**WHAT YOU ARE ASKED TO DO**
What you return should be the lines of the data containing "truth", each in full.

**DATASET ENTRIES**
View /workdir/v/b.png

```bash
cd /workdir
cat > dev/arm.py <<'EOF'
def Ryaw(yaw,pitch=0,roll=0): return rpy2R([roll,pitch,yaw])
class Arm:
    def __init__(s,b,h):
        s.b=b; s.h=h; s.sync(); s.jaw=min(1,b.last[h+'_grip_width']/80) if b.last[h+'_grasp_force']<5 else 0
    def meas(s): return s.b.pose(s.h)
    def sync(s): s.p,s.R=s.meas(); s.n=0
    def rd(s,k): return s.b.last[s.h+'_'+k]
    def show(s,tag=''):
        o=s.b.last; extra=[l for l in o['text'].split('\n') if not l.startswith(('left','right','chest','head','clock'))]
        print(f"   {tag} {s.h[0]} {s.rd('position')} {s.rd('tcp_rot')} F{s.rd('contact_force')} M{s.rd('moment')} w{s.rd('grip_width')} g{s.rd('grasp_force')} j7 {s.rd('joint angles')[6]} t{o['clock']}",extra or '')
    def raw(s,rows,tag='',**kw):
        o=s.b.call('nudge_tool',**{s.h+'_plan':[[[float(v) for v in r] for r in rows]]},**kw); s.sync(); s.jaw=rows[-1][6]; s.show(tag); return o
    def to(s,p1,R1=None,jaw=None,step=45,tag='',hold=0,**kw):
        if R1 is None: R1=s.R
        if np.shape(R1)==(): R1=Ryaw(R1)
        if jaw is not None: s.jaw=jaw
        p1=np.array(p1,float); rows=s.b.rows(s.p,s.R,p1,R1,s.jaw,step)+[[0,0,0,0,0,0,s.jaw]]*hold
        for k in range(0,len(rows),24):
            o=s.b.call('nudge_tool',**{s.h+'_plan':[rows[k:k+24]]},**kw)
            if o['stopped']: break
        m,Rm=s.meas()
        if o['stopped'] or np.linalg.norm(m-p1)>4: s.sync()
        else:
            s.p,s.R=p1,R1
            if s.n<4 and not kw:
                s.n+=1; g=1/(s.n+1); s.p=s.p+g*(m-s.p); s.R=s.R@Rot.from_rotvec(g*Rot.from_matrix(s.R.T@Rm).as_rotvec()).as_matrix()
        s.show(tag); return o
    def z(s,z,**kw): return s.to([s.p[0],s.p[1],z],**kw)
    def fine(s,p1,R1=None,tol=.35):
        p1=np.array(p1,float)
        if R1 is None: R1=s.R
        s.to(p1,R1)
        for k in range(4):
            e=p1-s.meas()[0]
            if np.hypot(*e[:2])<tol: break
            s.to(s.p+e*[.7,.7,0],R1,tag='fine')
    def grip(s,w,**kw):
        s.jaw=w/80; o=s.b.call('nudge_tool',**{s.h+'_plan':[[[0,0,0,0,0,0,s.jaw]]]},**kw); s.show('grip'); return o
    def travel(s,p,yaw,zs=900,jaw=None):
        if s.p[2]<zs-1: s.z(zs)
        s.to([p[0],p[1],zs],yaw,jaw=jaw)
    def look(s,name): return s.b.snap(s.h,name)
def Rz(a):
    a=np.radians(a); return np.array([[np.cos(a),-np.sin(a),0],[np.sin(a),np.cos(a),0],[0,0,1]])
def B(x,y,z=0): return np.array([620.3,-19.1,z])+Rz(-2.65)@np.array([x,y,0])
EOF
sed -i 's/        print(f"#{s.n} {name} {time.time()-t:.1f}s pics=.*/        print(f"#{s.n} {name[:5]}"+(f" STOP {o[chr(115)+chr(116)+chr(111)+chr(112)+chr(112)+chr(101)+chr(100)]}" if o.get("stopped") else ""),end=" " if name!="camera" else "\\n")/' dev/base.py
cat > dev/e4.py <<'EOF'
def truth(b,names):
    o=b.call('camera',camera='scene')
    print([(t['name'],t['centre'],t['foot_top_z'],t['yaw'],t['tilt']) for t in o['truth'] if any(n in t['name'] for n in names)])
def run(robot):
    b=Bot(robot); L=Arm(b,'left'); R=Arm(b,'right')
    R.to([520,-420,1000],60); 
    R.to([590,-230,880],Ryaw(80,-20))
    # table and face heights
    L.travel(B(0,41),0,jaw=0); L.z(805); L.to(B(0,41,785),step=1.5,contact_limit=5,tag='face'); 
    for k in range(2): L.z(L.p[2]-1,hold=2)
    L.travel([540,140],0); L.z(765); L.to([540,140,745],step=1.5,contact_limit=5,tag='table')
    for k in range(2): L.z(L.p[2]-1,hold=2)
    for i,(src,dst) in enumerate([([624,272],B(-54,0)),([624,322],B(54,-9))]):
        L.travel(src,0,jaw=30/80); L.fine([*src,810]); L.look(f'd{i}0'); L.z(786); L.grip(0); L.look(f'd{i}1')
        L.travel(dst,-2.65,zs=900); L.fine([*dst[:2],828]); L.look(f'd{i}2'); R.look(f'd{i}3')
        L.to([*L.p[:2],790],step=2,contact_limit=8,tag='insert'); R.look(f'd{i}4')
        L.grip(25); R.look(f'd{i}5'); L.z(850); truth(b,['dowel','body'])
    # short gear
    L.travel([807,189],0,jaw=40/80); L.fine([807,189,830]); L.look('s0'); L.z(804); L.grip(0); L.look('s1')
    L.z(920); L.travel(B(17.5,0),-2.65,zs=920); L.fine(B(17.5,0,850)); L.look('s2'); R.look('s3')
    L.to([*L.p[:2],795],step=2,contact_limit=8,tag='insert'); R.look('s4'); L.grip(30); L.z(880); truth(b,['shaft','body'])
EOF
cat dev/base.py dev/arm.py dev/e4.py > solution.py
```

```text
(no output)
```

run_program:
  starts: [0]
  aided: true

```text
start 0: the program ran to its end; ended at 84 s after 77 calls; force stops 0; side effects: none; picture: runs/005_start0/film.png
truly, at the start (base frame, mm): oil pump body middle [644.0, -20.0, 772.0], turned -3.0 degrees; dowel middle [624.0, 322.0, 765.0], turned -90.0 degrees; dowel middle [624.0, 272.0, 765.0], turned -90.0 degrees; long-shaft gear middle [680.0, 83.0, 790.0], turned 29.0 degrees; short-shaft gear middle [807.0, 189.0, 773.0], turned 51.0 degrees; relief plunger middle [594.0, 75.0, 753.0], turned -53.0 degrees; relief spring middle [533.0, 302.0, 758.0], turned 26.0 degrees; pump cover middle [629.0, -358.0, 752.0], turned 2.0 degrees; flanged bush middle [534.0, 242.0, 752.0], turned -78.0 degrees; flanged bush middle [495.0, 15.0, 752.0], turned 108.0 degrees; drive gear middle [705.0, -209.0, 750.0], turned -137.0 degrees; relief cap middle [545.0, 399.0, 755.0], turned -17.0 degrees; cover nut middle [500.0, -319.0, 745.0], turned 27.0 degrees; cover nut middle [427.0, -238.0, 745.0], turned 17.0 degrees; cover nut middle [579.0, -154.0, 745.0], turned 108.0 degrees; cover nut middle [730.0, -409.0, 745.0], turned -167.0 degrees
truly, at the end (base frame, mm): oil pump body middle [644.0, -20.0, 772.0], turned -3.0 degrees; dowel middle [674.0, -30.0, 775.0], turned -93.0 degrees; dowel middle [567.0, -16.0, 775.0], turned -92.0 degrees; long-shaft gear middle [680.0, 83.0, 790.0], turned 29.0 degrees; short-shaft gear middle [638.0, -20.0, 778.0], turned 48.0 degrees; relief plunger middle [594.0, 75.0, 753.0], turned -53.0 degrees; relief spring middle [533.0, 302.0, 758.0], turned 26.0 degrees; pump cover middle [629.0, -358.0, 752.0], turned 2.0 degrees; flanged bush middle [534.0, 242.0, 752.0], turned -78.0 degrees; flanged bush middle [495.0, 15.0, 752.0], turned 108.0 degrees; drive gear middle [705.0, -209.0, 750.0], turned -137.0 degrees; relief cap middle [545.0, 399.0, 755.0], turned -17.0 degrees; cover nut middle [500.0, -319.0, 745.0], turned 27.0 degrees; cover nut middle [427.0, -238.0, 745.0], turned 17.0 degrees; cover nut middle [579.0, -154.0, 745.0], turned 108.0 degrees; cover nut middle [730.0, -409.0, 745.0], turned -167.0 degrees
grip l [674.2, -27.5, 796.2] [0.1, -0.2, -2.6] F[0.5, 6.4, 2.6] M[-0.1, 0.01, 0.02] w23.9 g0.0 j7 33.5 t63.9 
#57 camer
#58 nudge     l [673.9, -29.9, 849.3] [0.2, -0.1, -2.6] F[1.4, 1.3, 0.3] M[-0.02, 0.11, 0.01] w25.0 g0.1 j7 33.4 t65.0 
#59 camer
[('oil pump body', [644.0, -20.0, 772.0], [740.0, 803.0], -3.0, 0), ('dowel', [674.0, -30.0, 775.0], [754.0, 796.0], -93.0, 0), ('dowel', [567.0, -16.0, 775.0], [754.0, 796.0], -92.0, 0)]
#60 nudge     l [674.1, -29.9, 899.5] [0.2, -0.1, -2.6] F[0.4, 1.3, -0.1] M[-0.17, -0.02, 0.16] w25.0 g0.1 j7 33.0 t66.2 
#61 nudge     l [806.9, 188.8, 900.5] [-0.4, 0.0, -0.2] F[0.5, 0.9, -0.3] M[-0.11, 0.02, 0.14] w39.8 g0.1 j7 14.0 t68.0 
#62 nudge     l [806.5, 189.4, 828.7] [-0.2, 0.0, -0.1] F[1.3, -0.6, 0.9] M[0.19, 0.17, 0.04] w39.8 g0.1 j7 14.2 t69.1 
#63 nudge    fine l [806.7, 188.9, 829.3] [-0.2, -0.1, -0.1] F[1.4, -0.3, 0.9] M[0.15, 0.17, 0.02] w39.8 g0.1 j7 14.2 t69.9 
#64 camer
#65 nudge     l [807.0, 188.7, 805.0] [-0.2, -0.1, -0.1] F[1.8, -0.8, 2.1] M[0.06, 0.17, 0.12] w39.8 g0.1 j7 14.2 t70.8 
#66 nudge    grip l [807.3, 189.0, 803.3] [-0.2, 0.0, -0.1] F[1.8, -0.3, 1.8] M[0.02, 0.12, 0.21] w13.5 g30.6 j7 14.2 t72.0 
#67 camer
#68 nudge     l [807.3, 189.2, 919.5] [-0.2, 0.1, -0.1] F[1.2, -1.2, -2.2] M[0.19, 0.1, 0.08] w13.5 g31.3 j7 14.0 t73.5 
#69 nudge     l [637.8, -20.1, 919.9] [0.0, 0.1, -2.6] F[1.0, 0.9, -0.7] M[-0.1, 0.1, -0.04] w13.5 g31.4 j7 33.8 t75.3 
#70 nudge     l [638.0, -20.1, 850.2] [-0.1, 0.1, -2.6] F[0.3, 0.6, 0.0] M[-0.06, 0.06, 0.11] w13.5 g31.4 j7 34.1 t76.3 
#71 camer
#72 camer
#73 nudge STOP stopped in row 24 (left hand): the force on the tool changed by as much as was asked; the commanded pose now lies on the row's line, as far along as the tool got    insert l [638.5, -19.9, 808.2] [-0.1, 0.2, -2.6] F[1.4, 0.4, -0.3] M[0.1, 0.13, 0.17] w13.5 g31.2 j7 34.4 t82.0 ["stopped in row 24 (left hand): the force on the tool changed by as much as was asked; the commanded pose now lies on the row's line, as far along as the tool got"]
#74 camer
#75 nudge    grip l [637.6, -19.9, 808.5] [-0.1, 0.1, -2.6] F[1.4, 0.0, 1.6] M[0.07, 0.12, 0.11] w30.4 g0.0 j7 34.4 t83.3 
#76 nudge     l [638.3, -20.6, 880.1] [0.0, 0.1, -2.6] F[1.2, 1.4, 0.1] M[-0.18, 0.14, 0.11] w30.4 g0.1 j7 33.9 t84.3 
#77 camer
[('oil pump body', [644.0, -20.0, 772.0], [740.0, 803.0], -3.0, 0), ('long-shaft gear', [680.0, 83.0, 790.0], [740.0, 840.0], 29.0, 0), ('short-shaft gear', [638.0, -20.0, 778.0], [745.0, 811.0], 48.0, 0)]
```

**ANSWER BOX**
def truth(b,names):
    print([(t['name'],t['centre'],t['foot_top_z'],t['yaw'],t['tilt']) for t in o['truth'] if any(n in t['name'] for n in names)])
        L.grip(25); R.look(f'd{i}5'); L.z(850); truth(b,['dowel','body'])
    L.to([*L.p[:2],795],step=2,contact_limit=8,tag='insert'); R.look('s4'); L.grip(30); L.z(880); truth(b,['shaft','body'])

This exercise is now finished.